Our current disunity causes the world to want to be judenfrei (free of Jews), as the Nazis put it. Indeed, antisemitism today is at least as widespread as prior to WWII, if not more.
But the final solution to the “Jewish problem”—as Ahad Ha’am and the Nazis referred to our existence—is not the elimination of the Jewish people. The solution will come when, and only when, we agree to do what the nations of the world expect of us, whether consciously or not. We must rise above our hatred, unite as our ancestors did millennia ago, and truly be “a light unto nations.”

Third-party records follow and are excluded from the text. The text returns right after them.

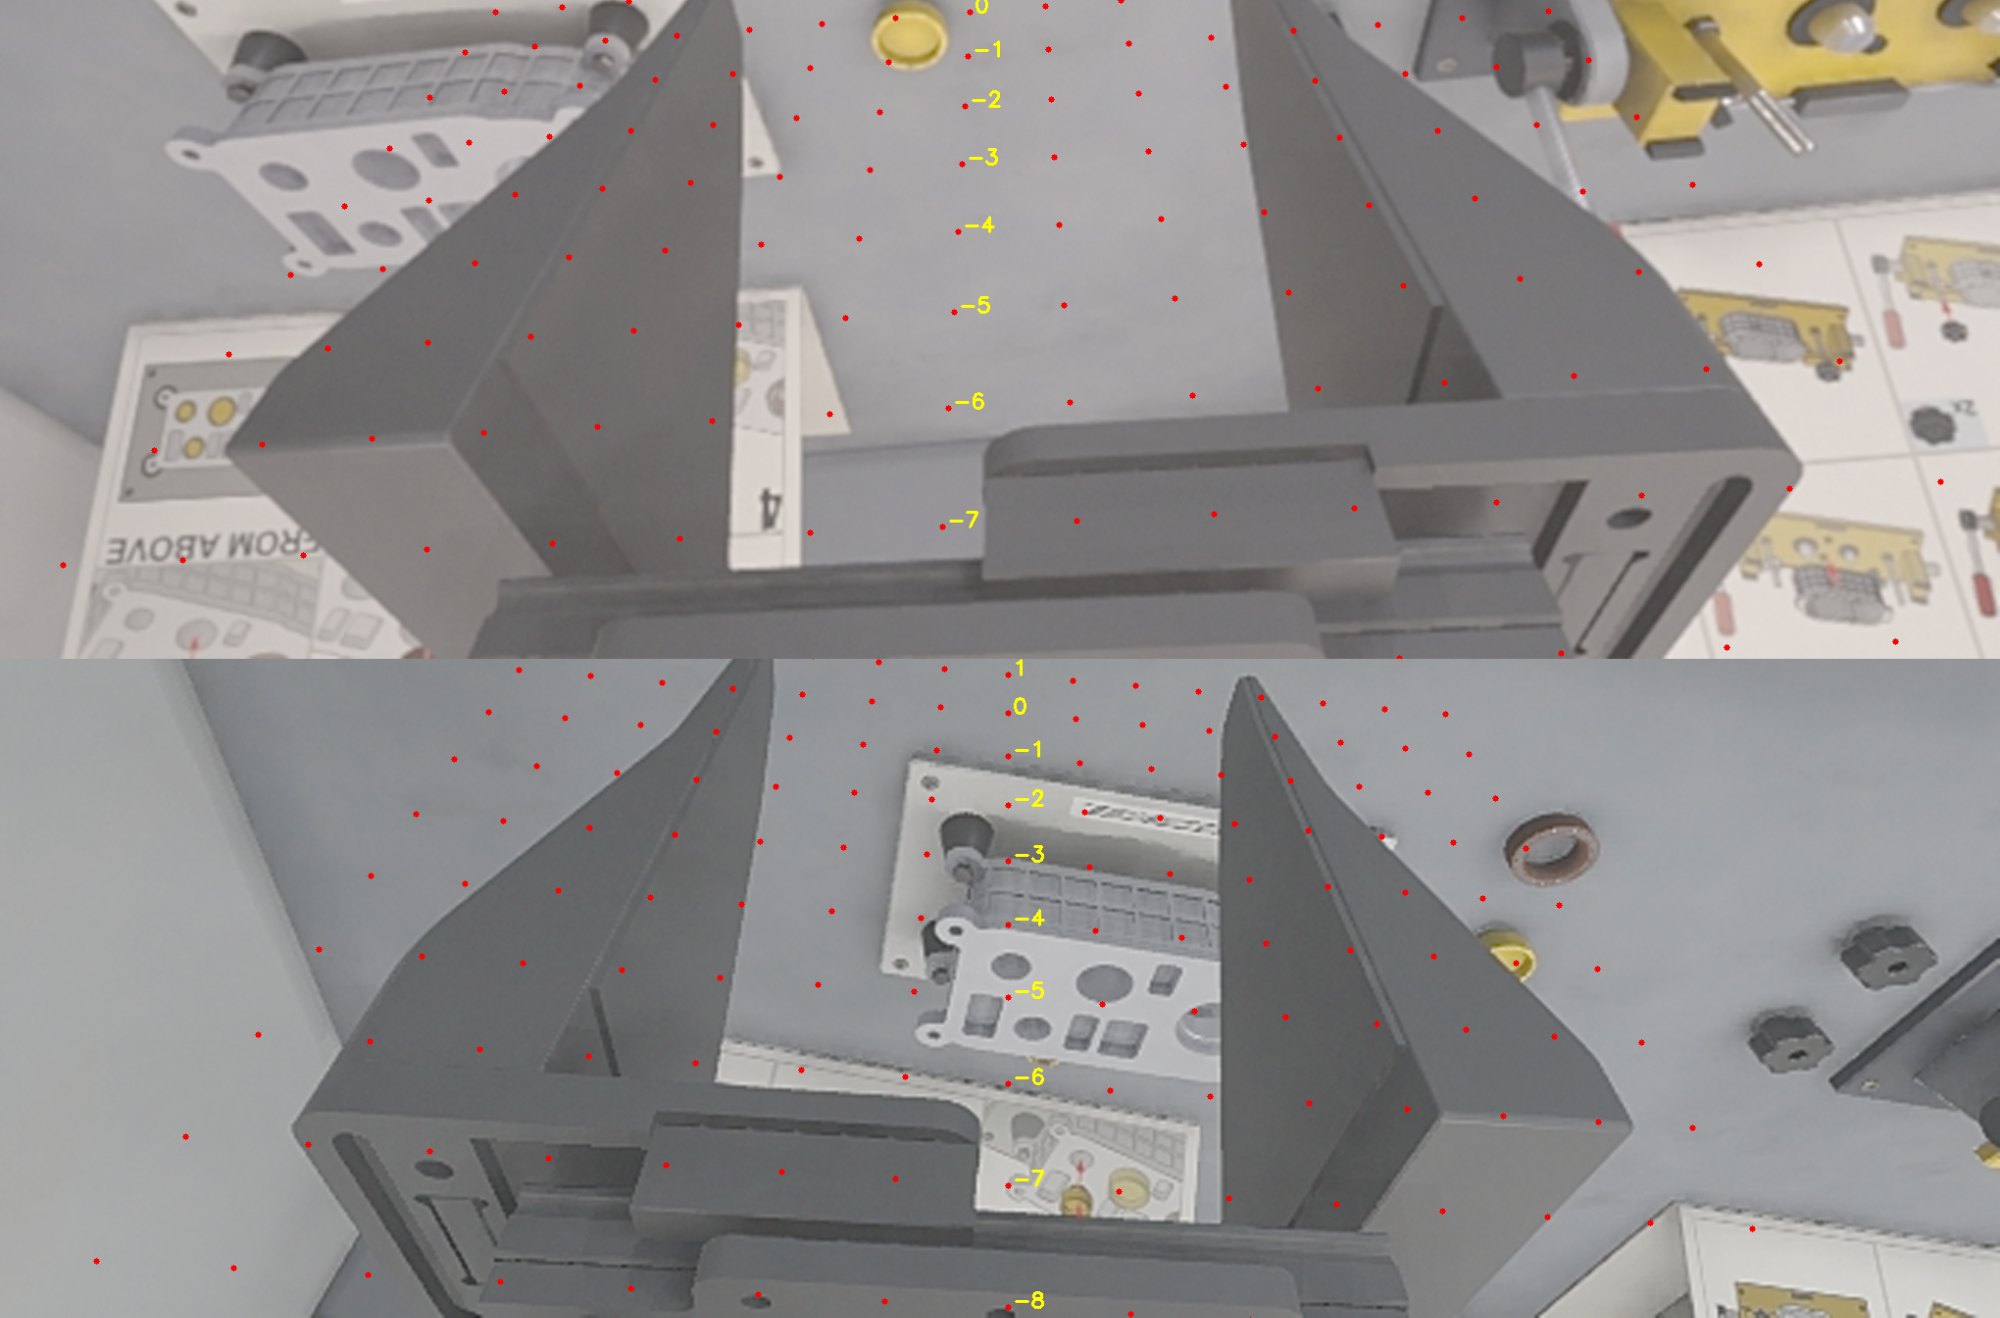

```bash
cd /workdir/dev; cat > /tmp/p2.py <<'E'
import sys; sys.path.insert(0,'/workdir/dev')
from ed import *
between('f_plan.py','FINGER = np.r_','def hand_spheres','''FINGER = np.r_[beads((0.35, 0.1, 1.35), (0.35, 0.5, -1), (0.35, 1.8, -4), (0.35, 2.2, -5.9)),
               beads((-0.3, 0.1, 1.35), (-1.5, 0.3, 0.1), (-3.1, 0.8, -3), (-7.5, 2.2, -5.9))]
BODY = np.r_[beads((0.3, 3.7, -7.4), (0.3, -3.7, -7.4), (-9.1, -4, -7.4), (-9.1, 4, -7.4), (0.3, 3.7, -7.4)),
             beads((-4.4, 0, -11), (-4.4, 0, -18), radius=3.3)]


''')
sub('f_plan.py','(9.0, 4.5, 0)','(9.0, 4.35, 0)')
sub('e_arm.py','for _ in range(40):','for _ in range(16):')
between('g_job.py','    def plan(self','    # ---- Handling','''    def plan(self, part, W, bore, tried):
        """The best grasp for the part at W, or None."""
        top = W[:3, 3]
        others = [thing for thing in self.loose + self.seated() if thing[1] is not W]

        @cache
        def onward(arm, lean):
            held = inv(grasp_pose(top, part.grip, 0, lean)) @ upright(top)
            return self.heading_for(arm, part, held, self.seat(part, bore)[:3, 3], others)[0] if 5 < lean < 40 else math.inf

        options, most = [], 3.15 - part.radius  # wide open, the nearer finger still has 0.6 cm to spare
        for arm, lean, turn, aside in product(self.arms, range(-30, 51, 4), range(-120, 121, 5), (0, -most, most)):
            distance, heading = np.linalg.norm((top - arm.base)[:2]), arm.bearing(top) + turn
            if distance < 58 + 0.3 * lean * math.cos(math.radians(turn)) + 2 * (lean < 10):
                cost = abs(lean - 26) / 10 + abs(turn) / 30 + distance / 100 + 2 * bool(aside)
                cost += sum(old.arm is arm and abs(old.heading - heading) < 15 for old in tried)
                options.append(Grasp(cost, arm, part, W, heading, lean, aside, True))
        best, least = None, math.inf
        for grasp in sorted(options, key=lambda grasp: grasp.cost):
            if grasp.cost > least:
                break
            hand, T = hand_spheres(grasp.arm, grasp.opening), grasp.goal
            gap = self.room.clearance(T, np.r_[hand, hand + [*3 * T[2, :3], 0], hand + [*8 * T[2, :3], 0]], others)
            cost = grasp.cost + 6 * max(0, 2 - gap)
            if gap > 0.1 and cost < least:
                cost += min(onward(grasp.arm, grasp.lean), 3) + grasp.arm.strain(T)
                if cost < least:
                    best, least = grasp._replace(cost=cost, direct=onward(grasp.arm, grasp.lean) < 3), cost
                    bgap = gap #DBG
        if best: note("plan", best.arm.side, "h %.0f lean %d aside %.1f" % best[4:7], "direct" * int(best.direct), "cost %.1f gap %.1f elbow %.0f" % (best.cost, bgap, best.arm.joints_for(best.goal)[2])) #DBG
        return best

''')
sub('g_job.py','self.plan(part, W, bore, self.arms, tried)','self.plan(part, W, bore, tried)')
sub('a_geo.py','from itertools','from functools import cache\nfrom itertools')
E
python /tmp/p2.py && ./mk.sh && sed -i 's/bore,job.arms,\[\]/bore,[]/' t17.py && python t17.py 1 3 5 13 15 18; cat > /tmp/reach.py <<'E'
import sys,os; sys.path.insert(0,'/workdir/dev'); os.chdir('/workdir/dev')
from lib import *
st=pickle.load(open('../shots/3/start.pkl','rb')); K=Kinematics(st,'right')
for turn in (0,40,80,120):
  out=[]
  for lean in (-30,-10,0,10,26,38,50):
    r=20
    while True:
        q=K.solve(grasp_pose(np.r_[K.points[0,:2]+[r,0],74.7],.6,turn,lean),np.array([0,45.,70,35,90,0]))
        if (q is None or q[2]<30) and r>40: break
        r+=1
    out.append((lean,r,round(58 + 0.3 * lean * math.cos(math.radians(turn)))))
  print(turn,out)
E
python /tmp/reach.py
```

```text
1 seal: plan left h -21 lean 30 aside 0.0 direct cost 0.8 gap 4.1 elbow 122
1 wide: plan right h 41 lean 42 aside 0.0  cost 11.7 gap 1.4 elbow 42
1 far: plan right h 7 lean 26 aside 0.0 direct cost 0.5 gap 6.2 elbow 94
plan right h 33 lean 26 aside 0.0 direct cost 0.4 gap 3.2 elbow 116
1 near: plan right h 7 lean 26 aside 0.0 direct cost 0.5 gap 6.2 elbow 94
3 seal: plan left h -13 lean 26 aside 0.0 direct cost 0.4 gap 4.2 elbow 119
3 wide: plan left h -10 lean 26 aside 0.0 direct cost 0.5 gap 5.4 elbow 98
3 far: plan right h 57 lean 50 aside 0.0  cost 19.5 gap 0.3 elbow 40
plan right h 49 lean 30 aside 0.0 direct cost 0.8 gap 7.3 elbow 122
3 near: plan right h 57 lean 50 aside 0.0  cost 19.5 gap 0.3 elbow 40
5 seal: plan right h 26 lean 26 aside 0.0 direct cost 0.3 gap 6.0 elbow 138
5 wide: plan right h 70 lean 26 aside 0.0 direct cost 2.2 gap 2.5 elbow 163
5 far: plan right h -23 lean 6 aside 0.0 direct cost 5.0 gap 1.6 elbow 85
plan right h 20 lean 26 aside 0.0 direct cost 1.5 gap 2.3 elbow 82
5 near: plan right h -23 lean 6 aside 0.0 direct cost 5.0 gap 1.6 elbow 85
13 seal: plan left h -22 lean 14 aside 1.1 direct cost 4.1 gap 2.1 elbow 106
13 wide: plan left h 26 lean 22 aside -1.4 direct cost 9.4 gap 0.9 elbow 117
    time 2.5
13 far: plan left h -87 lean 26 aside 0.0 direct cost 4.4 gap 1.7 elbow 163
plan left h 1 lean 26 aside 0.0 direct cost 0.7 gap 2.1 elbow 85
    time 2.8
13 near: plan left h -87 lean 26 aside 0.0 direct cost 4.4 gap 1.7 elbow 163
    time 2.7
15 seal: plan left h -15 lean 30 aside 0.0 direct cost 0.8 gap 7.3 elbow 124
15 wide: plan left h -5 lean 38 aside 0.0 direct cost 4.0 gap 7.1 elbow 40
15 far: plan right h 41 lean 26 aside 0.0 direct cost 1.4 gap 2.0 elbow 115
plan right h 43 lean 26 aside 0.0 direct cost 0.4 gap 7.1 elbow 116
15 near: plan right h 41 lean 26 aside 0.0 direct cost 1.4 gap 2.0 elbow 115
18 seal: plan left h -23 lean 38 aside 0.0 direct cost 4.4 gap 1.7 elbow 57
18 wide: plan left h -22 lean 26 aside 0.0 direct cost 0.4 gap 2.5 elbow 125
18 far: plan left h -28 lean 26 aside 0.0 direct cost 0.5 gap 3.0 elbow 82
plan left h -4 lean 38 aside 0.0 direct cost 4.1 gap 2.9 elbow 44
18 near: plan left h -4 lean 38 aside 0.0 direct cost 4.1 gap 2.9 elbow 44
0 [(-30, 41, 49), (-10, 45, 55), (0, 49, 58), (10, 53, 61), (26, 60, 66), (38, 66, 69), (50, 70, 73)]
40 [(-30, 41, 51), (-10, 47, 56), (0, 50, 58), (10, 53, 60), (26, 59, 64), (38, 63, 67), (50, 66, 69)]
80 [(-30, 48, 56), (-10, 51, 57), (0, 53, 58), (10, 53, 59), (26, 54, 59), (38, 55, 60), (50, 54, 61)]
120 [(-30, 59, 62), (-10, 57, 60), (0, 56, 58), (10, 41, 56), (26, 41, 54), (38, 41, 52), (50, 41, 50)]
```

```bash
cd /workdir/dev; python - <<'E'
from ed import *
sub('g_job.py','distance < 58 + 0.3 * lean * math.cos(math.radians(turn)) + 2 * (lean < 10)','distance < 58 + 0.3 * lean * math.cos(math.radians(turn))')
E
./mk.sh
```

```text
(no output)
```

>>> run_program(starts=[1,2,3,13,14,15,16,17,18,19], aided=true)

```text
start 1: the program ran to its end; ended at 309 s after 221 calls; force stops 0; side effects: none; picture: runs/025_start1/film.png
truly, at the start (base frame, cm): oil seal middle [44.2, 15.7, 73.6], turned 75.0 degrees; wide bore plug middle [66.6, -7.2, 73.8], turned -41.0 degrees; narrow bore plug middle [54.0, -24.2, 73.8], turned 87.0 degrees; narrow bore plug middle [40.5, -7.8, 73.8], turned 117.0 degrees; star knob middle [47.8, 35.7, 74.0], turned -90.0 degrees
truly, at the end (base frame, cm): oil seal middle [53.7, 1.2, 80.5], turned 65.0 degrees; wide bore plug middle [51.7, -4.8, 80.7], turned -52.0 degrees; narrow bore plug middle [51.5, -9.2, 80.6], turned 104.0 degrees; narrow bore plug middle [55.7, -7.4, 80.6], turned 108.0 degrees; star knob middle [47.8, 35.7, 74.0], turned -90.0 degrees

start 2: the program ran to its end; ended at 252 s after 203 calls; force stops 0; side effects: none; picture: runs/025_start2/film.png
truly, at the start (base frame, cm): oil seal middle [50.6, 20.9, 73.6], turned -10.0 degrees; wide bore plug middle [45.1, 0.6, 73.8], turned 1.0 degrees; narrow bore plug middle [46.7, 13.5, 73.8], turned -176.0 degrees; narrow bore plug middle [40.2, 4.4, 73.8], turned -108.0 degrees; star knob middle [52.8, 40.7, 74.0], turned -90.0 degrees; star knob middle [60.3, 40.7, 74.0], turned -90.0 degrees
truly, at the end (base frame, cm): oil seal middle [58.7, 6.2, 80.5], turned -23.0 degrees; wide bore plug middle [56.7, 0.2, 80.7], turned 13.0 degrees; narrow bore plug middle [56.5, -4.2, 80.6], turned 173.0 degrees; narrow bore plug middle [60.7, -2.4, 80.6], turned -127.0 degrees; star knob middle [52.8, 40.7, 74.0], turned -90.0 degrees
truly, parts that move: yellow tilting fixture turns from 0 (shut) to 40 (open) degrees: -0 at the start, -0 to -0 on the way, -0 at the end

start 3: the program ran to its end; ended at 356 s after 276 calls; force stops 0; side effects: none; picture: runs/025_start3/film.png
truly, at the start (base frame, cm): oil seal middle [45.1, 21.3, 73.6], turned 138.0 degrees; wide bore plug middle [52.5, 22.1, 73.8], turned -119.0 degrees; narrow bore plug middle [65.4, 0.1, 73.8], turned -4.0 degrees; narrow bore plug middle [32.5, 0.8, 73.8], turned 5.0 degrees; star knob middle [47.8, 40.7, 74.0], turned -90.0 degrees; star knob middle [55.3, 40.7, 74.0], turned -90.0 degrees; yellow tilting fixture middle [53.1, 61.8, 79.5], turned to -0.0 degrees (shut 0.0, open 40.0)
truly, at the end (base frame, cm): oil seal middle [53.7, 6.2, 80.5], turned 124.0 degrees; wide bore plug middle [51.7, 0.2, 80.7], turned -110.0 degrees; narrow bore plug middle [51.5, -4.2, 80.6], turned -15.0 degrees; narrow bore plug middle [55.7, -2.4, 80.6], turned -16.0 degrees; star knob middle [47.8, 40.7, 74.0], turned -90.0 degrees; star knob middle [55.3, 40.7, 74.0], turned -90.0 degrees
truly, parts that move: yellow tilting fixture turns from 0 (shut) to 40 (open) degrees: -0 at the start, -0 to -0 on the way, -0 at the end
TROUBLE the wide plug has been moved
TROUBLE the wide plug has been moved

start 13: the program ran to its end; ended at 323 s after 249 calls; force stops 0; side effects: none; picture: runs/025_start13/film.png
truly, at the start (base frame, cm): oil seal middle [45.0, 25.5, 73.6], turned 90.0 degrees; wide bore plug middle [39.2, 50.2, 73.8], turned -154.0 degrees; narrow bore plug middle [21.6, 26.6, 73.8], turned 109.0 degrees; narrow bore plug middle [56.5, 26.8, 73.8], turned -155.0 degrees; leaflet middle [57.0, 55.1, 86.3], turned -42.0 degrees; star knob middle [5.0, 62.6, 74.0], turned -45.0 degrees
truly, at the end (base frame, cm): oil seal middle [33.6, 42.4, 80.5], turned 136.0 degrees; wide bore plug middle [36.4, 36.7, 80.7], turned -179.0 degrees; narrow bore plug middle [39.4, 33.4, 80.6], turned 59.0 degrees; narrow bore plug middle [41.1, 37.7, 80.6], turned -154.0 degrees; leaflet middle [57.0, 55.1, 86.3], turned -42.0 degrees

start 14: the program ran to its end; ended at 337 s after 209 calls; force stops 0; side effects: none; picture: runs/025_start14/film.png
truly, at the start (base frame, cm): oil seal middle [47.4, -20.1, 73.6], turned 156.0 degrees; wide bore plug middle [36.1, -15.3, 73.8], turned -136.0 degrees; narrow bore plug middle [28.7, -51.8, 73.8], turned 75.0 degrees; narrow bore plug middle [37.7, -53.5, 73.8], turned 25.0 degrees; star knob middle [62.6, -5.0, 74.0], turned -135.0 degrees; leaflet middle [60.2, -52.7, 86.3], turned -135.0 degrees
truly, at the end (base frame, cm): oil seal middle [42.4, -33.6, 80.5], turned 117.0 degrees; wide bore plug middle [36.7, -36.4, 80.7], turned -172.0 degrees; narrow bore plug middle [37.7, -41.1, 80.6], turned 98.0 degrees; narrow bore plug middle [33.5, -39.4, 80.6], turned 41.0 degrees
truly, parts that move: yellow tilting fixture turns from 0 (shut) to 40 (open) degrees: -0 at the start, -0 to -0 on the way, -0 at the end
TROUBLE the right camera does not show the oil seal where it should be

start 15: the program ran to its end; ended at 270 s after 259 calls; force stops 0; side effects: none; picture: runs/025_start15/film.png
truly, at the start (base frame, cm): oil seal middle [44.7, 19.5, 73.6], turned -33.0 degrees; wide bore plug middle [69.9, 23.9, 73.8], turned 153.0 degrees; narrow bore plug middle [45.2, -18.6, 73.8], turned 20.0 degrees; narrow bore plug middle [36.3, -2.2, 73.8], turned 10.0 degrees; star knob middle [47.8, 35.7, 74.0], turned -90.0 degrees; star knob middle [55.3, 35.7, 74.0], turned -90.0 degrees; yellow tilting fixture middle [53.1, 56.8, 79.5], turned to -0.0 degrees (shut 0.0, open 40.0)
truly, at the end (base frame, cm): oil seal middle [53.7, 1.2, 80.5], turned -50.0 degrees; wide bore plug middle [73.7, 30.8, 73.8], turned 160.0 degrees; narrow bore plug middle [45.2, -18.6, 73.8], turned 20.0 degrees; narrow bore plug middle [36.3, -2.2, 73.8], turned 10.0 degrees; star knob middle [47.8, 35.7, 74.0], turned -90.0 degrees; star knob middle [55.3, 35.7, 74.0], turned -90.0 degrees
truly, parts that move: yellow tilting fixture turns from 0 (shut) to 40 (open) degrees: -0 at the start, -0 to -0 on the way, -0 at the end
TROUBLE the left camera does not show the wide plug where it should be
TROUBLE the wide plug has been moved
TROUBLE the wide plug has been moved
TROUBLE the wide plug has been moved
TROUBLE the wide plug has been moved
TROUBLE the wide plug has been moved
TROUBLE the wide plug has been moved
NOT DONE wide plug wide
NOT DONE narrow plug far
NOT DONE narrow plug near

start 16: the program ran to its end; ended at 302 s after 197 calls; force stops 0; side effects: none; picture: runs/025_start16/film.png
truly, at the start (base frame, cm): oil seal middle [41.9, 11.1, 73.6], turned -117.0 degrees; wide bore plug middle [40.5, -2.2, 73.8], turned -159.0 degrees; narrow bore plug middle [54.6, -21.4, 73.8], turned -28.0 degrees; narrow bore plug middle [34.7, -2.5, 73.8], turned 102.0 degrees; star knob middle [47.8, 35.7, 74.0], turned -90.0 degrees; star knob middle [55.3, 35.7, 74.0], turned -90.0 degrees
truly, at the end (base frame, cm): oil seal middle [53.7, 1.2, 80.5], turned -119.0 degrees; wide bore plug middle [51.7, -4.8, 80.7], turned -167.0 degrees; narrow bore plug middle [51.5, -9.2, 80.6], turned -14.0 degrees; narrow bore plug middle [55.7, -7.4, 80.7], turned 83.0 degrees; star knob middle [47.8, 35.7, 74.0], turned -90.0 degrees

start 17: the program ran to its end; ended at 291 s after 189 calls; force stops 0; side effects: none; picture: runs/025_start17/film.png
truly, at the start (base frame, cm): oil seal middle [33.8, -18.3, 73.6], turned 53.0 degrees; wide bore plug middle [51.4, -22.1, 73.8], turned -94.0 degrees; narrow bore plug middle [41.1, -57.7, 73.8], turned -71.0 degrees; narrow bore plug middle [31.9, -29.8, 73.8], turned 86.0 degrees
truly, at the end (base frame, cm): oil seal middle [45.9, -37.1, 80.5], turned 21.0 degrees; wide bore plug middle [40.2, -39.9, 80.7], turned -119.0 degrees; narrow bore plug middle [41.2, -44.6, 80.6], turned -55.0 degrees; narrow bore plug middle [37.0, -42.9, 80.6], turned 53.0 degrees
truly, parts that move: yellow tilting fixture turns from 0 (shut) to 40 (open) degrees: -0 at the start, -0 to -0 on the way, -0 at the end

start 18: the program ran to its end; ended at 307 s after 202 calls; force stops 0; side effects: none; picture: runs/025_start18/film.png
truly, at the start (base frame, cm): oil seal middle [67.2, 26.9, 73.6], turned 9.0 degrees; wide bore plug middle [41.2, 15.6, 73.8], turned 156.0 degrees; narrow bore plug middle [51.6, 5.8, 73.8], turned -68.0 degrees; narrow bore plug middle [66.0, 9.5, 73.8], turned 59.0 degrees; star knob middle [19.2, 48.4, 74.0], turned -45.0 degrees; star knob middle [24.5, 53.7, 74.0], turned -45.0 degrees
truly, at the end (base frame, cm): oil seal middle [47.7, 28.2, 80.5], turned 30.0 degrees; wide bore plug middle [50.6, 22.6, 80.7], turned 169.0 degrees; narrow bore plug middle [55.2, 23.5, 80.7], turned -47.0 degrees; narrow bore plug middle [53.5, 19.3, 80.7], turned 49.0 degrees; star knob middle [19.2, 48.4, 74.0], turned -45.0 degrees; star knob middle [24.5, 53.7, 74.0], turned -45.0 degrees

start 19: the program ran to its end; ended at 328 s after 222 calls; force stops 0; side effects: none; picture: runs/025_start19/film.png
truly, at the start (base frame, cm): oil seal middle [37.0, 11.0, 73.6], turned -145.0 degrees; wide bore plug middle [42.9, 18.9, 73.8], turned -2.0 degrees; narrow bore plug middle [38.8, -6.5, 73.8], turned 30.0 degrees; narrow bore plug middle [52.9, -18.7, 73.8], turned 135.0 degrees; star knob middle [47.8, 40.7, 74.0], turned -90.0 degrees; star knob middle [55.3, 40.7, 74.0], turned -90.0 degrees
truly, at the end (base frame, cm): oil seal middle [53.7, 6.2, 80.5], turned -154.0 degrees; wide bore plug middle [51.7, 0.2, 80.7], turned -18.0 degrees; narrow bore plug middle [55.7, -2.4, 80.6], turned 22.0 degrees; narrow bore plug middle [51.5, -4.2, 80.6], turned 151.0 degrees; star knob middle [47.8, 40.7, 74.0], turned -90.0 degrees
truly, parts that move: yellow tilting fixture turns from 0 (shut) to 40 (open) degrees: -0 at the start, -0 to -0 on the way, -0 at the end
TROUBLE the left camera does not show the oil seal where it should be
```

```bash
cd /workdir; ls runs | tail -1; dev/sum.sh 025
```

We may not feel that we know how to unite, or that unity among Jews is even possible, but the seeds of our past cohesion lie dormant within us, awaiting our call. They will wake up as soon as we attempt to open our hearts to one another.
It would be a tragic mistake to wait once more for the nations to force us to unite. The only way we can achieve a sustainable union that will serve as a role model is if we do this of our own volition. If the nations push us to it, it will be out of hatred, and it will come with all the dire consequences related to it. But if we approach one another voluntarily, the world will give us all the help we need. If we do not see right now that the world will do so, it is because humanity is waiting for us to take the first step; the nations want it to come from us.
Only when we come together in order to spread the light of unity to the entire world will the age-old hatred that was born with the birth of our nation die once and for all. If we initiate this reconciliation, there will be no need for riots and pogroms against Jews. There will be no false accusations of setting fires to towers and no blood libels of any kind. Instead, we will finally be what we were commanded to be: “a light unto nations.”